Cuento. Laura Elisa Vizcaíno pertenece a una nueva generación de narradores que lo mismo escriben y pulimentan pepitas de oro, que compulsan las teorías literarias que explican el origen, auge y naturaleza de esas prosas minúsculas que bien pueden contenerse en un grano de arroz, tatuarse sobre la piel rugosa de una nuez o estamparse en el cuerpo oval de una avellana. Otros integrantes generacionales la escoltan desde ámbitos propios: David Chávez desde Colima; Aldo Flores Escobar, atrincherado en la ciudad de México; agazapado y altivo, David Baizabal en Puebla y, transterrada pero atenta, Magnolia Itzel Ortiz cubre su flanco desde Nuevo México, entre otros confabuladores analistas que tratan de forjarse un espacio en la academia y la nación literaria. Además se han propuesto divulgar o rescatar los tesoros literarios que las generaciones precedentes dejaron en el centenario y antojadizo trayecto de la microficción. La inclusión de Laura Elisa y sus colegas en un ramillete de antologías literarias repartidas por Hispanoamérica podría solventar este aserto peregrino. La publicación de sus artículos y ensayos sobre el género en revistas especializadas vendría a convalidarlo, así como sus participaciones en congresos académicos cuyo propósito ha sido circundar esta singular expresión de la tradición literaria, acaso endémica de la lengua castellana. Desde que la conocí en Bogotá, hace unos cuantos años, justamente en un congreso de microficción donde se examinaban las formas de esta expresión narrativa, me di cuenta de sus dotes, intereses y constancia perquisitiva. Allá no paró de proponer, examinar y ponderar los juicios y argumentos que vertían los caudillos del género, esos señoriales académicos que blandían a la menor provocación una teoría explicativa sobre el pasado y el porvenir de las formas breves. Desde un rincón, sentada y calladita, escuchaba las menudencias que los eméritos colegas dictaban desde el podio. Pian pianito tomaba sus notas. Más tarde comprendí el propósito de sus acciones. Desde su inmovilidad y cómodo silencio, tapizaba sus cuadernos con los bocetos que luego sustentarían su tesis de maestría: una anatomía de las modalidades de la minificción.

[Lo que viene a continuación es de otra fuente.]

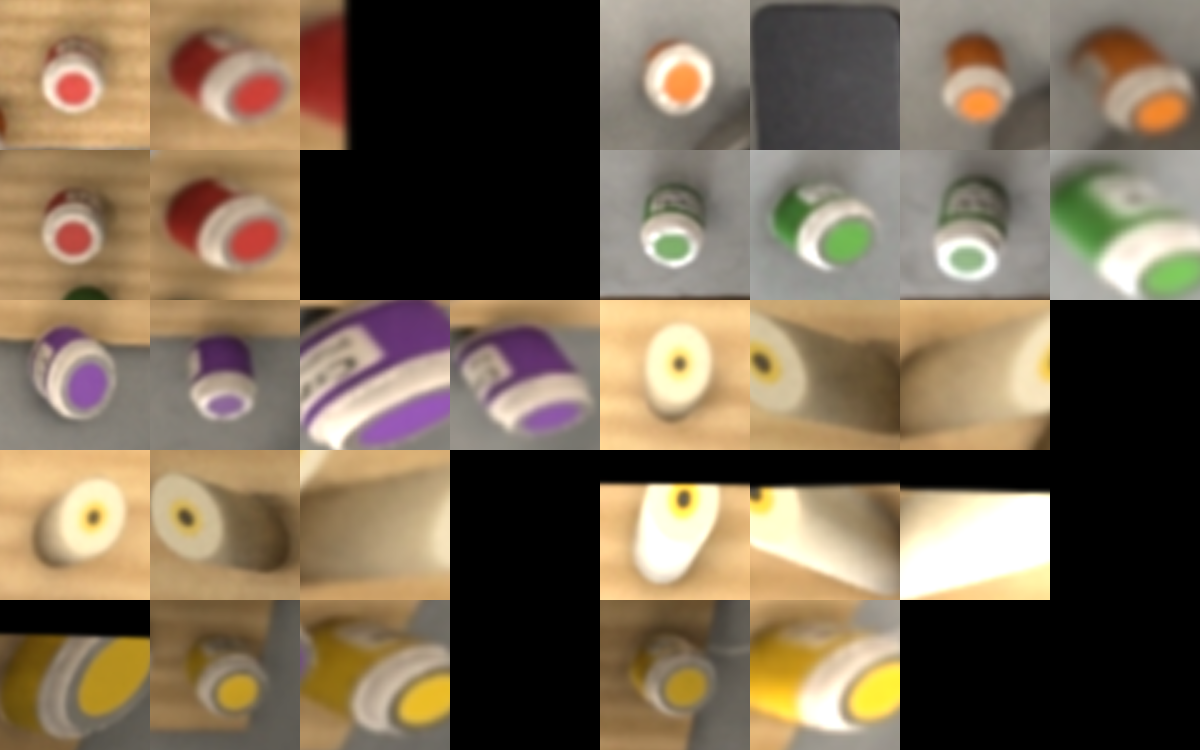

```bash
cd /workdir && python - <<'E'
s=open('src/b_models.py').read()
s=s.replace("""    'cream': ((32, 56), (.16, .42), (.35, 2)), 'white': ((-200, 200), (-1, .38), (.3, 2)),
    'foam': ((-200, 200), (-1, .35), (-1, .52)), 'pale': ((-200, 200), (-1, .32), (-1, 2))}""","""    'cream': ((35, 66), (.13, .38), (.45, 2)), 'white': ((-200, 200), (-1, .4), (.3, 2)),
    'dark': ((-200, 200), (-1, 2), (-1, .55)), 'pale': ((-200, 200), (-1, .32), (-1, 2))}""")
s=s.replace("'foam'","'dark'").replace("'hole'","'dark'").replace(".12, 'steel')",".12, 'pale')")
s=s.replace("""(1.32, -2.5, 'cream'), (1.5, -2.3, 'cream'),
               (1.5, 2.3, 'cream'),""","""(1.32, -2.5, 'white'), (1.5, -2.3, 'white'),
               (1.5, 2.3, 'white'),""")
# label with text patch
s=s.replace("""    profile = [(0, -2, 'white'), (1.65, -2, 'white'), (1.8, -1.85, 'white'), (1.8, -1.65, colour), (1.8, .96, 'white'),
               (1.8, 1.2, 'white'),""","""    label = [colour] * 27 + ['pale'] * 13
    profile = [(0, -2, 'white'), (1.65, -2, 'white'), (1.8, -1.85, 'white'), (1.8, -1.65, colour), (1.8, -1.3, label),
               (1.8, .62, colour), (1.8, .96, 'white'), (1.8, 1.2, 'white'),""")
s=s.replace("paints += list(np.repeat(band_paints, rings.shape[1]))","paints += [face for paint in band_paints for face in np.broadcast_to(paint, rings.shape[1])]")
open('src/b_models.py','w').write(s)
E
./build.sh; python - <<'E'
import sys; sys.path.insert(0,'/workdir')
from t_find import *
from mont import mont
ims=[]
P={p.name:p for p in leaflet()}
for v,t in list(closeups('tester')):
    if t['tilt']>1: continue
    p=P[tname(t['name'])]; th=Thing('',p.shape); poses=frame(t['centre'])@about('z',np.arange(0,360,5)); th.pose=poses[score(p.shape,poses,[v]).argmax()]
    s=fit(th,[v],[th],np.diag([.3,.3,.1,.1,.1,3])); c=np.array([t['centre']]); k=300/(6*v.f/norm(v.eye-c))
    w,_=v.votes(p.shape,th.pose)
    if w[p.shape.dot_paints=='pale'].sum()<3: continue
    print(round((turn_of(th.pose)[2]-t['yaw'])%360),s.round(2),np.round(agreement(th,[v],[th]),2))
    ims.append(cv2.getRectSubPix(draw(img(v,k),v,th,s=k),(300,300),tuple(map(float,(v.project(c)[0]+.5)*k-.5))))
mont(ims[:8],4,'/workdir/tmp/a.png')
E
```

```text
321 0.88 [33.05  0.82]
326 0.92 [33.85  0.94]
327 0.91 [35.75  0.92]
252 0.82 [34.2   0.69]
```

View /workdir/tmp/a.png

Ahora, a punto de concluir sus asedios doctorales sobre el benjamín de los géneros, centrados en el estudio de la metaficción y otras estrategias de escritura, Laura Elisa nos presenta estas tremendas, crueles e irónicas historias cobijadas por las entretelas de la brevedad, cariñosa y amorosamente bautizadas como CuCos. Nombre bautismal que me recuerda a Alfonso Reyes y cómo bautizó a los suyos: «briznas»; a Felipe Garrido, por el nombre con que arropó a los suyos: «tepalcates»; y a otros cultores del microrrelato, quienes lo denominaron conforme a valederas intenciones personales o fabulísticas. La lectura de CuCos me animó por las revelaciones que contiene, los conflictos morales en que se involucra a sus protagonistas, redenciones y traumas, así como las epifanías con que son clausurados. Naturalmente, también por los aprendizajes que me ofreció cada uno de los relatos, su poética y la decidida voluntad de amasar un estilo. Antes de explayarme con estos asuntos de interés particular, fatigué los folios del libro para localizar las singularidades que lo distinguen. Éstas van de los enunciados en femenino de su narrativa, aunque titubeantes y escasos, situación que lamento pues con ellos se sostiene una crítica a un mundo alienado por el patriarcado; también ofrecen un tratamiento de la violencia doméstica y urbana, que va del acoso al asedio y culmina en abuso. Otros rasgos sostienen las actualizaciones y aclimataciones de ciertos mitos, entresacados de su cultura libresca: sirenas, dinosaurios, hadas, vampiros, entre otros; al igual que la escritura y su combate de sombras: el libro, la tinta, los plumíferos y la página en blanco. Asimismo cotiza un selecto bestiario que involucra a los ya convocados, junto a sus hermanos de tinta: la cucaracha, la mosca, el león, el sapo. Otros más son el tratamiento de la soledad, las complejidades del deseo y una crítica sosegada a los carácteres femeninos. Por otra parte, los raptos de lirismo que impulsan sus creaciones dan ánimo y color a una parte considerable de los relatos, sobre todo los acogidos en la segunda parte del libro. Y no sólo prosa poética los distingue, también contundencia y clausuras inapelables, sólidas invenciones, personajes trazados con sapiencia.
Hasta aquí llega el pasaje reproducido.